I crash landed into the eye of the storm.  In one broken piece of neglected relationships, anxiety and

self-loathing.

And like the check engine light on my car, I had plenty of warning.  

Justin Witmel Early describes this in his book The Common Rule:

The worst depths of my emotional breakdown happened when I began to fear my own mind.

After getting counseling, I up and moved to New Mexico for a show Albuquerque.  What possessed
me to decide within a week to pack a bag a move to another state for a show I wasn't even payed for AND (unbeknownst to me), would shut down after a week of shows, I don't know. 
And somehow, I don't regret it in the slightest.  

In my separation from acting, scheduling get-togethers, and the general hustle, I was forced to flip-flop


my last years plan.  I was forced to think.  I read.  And read.  And read about rest.  And rest while reading.  And as if God himself was trying to tell me something, (as if he like, communicates or something) suddenly all of my readings and homework papers were about rest.

I asked God to take me deeper, what ever that meant.  I realized that "going deeper" did not mean "making it bigger" or "doing more."  On the contrary.  God answered by prayers by teaching me to rest.  To think.  To wait.  To say no more than I say yes.


The outcome of these practices lead to me longer, deeper conversations with God.  Writing.  Drawing.  Dancing.  Smiling.  Singing.  Going out with just me and Jesus.  Spending moments with him on the roof that were so magnificent I can't even being to describe them to you.  Spending time with friends and family out of love, not obligation or lonely compulsions.  Doing stupid things and filming it just to make people laugh.  And laughing.  I can laugh even when there's no one laughing with me.  I met a man who in many ways reminds me of Jesus.  I fell in love and jumped in mud and laid down in puddles and fell through ice and ran in the rain and cried and panicked and jumped in a hot air balloon and hiked and prayed and sang to God like there was no tomorrow.  It was just as much of an adventure as last year, only instead of resulting as a corpse I feel alive.  

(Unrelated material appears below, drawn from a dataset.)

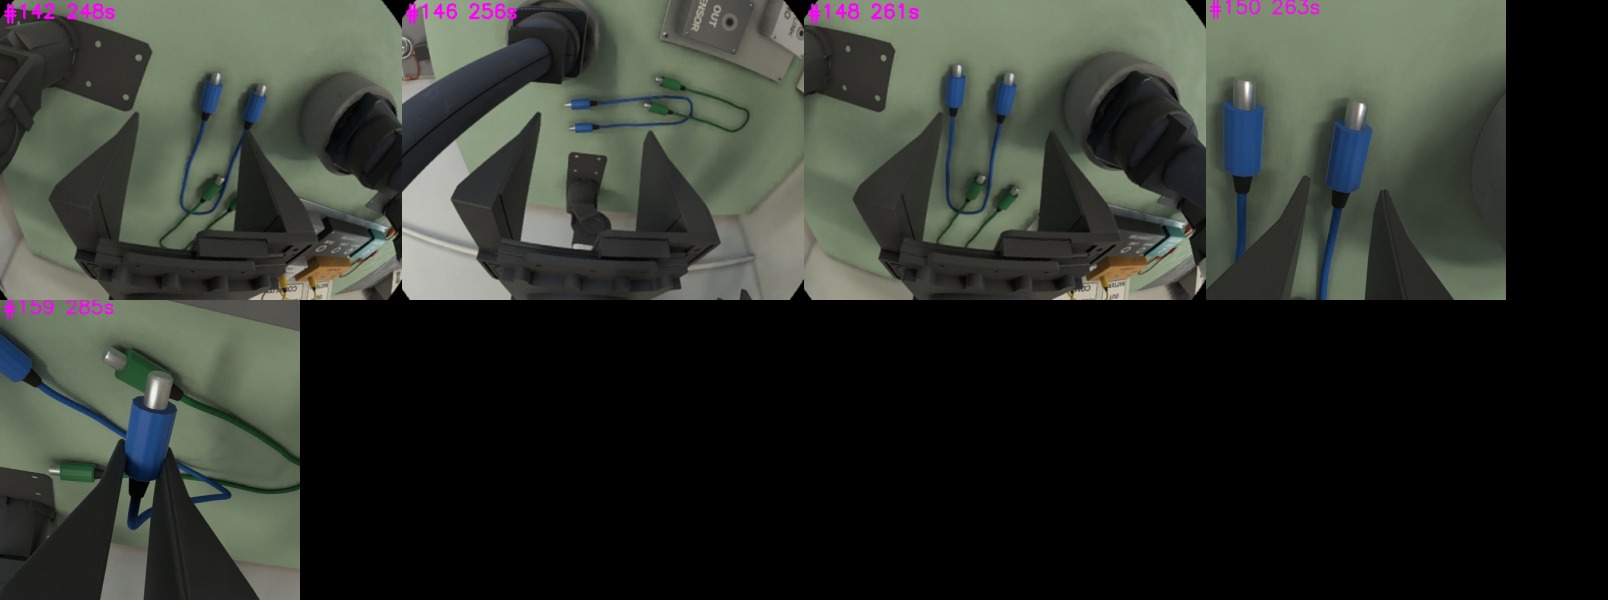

And now I have returned.  Returned to the same ol' basement where I started the first sprouts of this


blog 4 years ago, and where I have since broken all myself-mandated blogging rules (Like consistency and length).  If you have made it all the way through this, I thank you, (now go get a life).  

Since moving back from my un-expected 6 month delay in Albuquerque, I dusted, cleaned, re-organized, and got rid of half of my nick-nacks minus the good memories.  I even took down the shelf I used to wallow under in self-hatred and depression.  Those demons are long slain, yet there's no sense in slaying the dragon and just leaving it's carcass beneath your bed to reek throughout the room.  Demons need to be cremated and buried too.

There's a check engine light.  It's quiet.  Subtle.  It doesn't demand your attention.  its just there.  Waiting for you to break when you least expect it.  Don't just consider the problem. 


Find it.  Open the hood.  Go deeper.  Take an early morning just to yourself.  Go someplace quiet, without your phone, without any distraction, and take 20 minutes to think.  And see what kind of check engine lights appear.

Search me, God, and know my heart; test me and know my anxious thoughts.  See if there is any offensive way in me, and lead me in the way everlasting.